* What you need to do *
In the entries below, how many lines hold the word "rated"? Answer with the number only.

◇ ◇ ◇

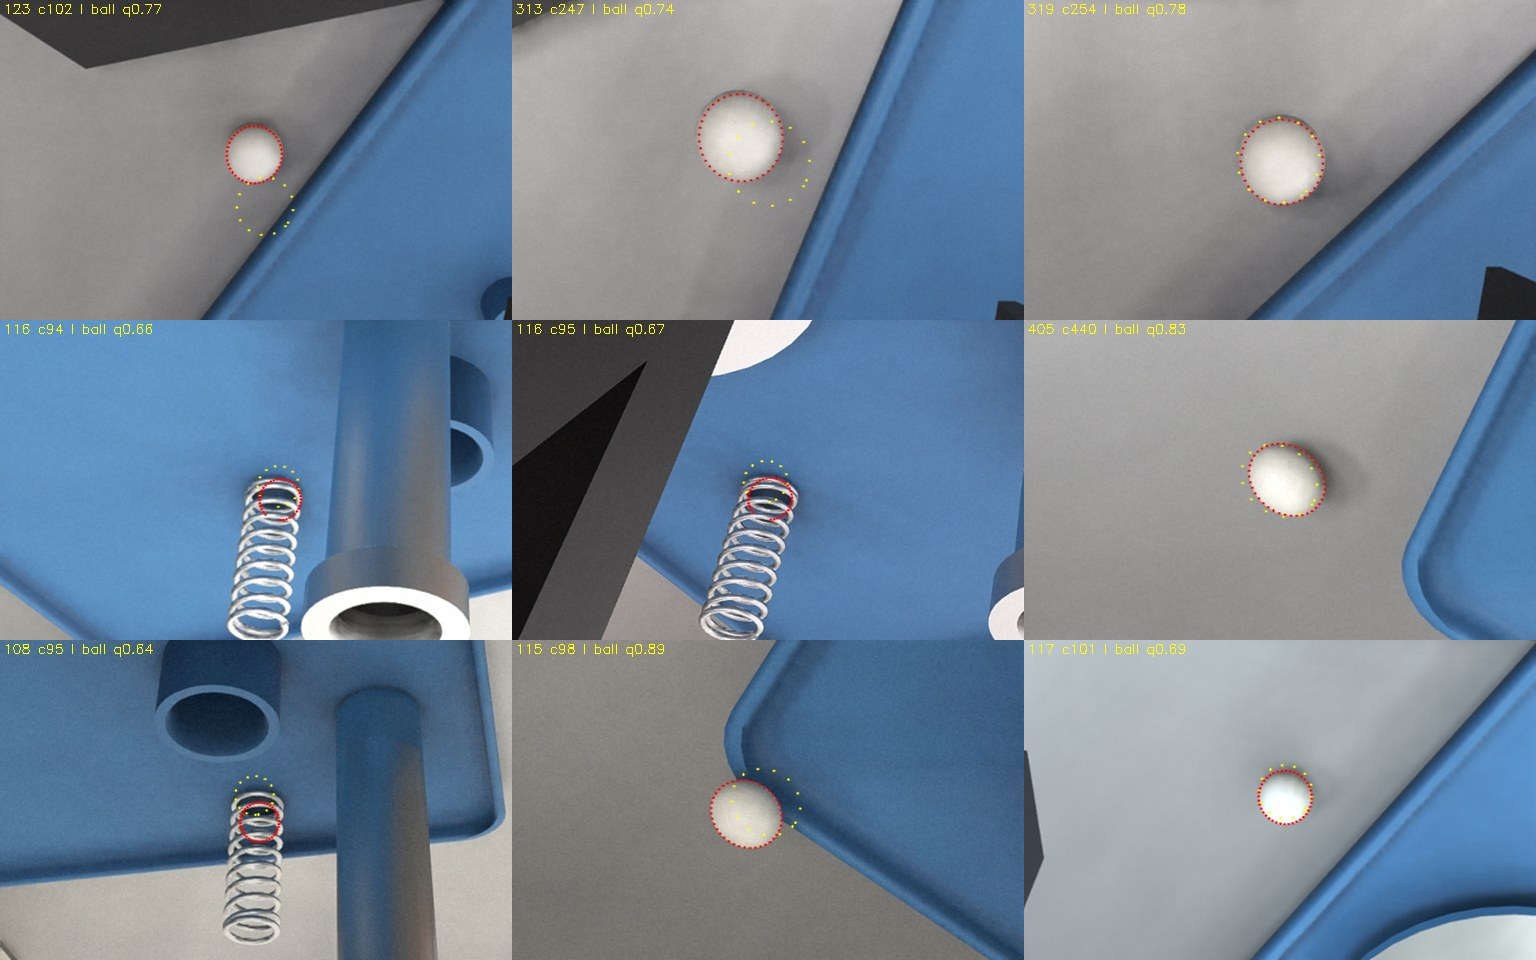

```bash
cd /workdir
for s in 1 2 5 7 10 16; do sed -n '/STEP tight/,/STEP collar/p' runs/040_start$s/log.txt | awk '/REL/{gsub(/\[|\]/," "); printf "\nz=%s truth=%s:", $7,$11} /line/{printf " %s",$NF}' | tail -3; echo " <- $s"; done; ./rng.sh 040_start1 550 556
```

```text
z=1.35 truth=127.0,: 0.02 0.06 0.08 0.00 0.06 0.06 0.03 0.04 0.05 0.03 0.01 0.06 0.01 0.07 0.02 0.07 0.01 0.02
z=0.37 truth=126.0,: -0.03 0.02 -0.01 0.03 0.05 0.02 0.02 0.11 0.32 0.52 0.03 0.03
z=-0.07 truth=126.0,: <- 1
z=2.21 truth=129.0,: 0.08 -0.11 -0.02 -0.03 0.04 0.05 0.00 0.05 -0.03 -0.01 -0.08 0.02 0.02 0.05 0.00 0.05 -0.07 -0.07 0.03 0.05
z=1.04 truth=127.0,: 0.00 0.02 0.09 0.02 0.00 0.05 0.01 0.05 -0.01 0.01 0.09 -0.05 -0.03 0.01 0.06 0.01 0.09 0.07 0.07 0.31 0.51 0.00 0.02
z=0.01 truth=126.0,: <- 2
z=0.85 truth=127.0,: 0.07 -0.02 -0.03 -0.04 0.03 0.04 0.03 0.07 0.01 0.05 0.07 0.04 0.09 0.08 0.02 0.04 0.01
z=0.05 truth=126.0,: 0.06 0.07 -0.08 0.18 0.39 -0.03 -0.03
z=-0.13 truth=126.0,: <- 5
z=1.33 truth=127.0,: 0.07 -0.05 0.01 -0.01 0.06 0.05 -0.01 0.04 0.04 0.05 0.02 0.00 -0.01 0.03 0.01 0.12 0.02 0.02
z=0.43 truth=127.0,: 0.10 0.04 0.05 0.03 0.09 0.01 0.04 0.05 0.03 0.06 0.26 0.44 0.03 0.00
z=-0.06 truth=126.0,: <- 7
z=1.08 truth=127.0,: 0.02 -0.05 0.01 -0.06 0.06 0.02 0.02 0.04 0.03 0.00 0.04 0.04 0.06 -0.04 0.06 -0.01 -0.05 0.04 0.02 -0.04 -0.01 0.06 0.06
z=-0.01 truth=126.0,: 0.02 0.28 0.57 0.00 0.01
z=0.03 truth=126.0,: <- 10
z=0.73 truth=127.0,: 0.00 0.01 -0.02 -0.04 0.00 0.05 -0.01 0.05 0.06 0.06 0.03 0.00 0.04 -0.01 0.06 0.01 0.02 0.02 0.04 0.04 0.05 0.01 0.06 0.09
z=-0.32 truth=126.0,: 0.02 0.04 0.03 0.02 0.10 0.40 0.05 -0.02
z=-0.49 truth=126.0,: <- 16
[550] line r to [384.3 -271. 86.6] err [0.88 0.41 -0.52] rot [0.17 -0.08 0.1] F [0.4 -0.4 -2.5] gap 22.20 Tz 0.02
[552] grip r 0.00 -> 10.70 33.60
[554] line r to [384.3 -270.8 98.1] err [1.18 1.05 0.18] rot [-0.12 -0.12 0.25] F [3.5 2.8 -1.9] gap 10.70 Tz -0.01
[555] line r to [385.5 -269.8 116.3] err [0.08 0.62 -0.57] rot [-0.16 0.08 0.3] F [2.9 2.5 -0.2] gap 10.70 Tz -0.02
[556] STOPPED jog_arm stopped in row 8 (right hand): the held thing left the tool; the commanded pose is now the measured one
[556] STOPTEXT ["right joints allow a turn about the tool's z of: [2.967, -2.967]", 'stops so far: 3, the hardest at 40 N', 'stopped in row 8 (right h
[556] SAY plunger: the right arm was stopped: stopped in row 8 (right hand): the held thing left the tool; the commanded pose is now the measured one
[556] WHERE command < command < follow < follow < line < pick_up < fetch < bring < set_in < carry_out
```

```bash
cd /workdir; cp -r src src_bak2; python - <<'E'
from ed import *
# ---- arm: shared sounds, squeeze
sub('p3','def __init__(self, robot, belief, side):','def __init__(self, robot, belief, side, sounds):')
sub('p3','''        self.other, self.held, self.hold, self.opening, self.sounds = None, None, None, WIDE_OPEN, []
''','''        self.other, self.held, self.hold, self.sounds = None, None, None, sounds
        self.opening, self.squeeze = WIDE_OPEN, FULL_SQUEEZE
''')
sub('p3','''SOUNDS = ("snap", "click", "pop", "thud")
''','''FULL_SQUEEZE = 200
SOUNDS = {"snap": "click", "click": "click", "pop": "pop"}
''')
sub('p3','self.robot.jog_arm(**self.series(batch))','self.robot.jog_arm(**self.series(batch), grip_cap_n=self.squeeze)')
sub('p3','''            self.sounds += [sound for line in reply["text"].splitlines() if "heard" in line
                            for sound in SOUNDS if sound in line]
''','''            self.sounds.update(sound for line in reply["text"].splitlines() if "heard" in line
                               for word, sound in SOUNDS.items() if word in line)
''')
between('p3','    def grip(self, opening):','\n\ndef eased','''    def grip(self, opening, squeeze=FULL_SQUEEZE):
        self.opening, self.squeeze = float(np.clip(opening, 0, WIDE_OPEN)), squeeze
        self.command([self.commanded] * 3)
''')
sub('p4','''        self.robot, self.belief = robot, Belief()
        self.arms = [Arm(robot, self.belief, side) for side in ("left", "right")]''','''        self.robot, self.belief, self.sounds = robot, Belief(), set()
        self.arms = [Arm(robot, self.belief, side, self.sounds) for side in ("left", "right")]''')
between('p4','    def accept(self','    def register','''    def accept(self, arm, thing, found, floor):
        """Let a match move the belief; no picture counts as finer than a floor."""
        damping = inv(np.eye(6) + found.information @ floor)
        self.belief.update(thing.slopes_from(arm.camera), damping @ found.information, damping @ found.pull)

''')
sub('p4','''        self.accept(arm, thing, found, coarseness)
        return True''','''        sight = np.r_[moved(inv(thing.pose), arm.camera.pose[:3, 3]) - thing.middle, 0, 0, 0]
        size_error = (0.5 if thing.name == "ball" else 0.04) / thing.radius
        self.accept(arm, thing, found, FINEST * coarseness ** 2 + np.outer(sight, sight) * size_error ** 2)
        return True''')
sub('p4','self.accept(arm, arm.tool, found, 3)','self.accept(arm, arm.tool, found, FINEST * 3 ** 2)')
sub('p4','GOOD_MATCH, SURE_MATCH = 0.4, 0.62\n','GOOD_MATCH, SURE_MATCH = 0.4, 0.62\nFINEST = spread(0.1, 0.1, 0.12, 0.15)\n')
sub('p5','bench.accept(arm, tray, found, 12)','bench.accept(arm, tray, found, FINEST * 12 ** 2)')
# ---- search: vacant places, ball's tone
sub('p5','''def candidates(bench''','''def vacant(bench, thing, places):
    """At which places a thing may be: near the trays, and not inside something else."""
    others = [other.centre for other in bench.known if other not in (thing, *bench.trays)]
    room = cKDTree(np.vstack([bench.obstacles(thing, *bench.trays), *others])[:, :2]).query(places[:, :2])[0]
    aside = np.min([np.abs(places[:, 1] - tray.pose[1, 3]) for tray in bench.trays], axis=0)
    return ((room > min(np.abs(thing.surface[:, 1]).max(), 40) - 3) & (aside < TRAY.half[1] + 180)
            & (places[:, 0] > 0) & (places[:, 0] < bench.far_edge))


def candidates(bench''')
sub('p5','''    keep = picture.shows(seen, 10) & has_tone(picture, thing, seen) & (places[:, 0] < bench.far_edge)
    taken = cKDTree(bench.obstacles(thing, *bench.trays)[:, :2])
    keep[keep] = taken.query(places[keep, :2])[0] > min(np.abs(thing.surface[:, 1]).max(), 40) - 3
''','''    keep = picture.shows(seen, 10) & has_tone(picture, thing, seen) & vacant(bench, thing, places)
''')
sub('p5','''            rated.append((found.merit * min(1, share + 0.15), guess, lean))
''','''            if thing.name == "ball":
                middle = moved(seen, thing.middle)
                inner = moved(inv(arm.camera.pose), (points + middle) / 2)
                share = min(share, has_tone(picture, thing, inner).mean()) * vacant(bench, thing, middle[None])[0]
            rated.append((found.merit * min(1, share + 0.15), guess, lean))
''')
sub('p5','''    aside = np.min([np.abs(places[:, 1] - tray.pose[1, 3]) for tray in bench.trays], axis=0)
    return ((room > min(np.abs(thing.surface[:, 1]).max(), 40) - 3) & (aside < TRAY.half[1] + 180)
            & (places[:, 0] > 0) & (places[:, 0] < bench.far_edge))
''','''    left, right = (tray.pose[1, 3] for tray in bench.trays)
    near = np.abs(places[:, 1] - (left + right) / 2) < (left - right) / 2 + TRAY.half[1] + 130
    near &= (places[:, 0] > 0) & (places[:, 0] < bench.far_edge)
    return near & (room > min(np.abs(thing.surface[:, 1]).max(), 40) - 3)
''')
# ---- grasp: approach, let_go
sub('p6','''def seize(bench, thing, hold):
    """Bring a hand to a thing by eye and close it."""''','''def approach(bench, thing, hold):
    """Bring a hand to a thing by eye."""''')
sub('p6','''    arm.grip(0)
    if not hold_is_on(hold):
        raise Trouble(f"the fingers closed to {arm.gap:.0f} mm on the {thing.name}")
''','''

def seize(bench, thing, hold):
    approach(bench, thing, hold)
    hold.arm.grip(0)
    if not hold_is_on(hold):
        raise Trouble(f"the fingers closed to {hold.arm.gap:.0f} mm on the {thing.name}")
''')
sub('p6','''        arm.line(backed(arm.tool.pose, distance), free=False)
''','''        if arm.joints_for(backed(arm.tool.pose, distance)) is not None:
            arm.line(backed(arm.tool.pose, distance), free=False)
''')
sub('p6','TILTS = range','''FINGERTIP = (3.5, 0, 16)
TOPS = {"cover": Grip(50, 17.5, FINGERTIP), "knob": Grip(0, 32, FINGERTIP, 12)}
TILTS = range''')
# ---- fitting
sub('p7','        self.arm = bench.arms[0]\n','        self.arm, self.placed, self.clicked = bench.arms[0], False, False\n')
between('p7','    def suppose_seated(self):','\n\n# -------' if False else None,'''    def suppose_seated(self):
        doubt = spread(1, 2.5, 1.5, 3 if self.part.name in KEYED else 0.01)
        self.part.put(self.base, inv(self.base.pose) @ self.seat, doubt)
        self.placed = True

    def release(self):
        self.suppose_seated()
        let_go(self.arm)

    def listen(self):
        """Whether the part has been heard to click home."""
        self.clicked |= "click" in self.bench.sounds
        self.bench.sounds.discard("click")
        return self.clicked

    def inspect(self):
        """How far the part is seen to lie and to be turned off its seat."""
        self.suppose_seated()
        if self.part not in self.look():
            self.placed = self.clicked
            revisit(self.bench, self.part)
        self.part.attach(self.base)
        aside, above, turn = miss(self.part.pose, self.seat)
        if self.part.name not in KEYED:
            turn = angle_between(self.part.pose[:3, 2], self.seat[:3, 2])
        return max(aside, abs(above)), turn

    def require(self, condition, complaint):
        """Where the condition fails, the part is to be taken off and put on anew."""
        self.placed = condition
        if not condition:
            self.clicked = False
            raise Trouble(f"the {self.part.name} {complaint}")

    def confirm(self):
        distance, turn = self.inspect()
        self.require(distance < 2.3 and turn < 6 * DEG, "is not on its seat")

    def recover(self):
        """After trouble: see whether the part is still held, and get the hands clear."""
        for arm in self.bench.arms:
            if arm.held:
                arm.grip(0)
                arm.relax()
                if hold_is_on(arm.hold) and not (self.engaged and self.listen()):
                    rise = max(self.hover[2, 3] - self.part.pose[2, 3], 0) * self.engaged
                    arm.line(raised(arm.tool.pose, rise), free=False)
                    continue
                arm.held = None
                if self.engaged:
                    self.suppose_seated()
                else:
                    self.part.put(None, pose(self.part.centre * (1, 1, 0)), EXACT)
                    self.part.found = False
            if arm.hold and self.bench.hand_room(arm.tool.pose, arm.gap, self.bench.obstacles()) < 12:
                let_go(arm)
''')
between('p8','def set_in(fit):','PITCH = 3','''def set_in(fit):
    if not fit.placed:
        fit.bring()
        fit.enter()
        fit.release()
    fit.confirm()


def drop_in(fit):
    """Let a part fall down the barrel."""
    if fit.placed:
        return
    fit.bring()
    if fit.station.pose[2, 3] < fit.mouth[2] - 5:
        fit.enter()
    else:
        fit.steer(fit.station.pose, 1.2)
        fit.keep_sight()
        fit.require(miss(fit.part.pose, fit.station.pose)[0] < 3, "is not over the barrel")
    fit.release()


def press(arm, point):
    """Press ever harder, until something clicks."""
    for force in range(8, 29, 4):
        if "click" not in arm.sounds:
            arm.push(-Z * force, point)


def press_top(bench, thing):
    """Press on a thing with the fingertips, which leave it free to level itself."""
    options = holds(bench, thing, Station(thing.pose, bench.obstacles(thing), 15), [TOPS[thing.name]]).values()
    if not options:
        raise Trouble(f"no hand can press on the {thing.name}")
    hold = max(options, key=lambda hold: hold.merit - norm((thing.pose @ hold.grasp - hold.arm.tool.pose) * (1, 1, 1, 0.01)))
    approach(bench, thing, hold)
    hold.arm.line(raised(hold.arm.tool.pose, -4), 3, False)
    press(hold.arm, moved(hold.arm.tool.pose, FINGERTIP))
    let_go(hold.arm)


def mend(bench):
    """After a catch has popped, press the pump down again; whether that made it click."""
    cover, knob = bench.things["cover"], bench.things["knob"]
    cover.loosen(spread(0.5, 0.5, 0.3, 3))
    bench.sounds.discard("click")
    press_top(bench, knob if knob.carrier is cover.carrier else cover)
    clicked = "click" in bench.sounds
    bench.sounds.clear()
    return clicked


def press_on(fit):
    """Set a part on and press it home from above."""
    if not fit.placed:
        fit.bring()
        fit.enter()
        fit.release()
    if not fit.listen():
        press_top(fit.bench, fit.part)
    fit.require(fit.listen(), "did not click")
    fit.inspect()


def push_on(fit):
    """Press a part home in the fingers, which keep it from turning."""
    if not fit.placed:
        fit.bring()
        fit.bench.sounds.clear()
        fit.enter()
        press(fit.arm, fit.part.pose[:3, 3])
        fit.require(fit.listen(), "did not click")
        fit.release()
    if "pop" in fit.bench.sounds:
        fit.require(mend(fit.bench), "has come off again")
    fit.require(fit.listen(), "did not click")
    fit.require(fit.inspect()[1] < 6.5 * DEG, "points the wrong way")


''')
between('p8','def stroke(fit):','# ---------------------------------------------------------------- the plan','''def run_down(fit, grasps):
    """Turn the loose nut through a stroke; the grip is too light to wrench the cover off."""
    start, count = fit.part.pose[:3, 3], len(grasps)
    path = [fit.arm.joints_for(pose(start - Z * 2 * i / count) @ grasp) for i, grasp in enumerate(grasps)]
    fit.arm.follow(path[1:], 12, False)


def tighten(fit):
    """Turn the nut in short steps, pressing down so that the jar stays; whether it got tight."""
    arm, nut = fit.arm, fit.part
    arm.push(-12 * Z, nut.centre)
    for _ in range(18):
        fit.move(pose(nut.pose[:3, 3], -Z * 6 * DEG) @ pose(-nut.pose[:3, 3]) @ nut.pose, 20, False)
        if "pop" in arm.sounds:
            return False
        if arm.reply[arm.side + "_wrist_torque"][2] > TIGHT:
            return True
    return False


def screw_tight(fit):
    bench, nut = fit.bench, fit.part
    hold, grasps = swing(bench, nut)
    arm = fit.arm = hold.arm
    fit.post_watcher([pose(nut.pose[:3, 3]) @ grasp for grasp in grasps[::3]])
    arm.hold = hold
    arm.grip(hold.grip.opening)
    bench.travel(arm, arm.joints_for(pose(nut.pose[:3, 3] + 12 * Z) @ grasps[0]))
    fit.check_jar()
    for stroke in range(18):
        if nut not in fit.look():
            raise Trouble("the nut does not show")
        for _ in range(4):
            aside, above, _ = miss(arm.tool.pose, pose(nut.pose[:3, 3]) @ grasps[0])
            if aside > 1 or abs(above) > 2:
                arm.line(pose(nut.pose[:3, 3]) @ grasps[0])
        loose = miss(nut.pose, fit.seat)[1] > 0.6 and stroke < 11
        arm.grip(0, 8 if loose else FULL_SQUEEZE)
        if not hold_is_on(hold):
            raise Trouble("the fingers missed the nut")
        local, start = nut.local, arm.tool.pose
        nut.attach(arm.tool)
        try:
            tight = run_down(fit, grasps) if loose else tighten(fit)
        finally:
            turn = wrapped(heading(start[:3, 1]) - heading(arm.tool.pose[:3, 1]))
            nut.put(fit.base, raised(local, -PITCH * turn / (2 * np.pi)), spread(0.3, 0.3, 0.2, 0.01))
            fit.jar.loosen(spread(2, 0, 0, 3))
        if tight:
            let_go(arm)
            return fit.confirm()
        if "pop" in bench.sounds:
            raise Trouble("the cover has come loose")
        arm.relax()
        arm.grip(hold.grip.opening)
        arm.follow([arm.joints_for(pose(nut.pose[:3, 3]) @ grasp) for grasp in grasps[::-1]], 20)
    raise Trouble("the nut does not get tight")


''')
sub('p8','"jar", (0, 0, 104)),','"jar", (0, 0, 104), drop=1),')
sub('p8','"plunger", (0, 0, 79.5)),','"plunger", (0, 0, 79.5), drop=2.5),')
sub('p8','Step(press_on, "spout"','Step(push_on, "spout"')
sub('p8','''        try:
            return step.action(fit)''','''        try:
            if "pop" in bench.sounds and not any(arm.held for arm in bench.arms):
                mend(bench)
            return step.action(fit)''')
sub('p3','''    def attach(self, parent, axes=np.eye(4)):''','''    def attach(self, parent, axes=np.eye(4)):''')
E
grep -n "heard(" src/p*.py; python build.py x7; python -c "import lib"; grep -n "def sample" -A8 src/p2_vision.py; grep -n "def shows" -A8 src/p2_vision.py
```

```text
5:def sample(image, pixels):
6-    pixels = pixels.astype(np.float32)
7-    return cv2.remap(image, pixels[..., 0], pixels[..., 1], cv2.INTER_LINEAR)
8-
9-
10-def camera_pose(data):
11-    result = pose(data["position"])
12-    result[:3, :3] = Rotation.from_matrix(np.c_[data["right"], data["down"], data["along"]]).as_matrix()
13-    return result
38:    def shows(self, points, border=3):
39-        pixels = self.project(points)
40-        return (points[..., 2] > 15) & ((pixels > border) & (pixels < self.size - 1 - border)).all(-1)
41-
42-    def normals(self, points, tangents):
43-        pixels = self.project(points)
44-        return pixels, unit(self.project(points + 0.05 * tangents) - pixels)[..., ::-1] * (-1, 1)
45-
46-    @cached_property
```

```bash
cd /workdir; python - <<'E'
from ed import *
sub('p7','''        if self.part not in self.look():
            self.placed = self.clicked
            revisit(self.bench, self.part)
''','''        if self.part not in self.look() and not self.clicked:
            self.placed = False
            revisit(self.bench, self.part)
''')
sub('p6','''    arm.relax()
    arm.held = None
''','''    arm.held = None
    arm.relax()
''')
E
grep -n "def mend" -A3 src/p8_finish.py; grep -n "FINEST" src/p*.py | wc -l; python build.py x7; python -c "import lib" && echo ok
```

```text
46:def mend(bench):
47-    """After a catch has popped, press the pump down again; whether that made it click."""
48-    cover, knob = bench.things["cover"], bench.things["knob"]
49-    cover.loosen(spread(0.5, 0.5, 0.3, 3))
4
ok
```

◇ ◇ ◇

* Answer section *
2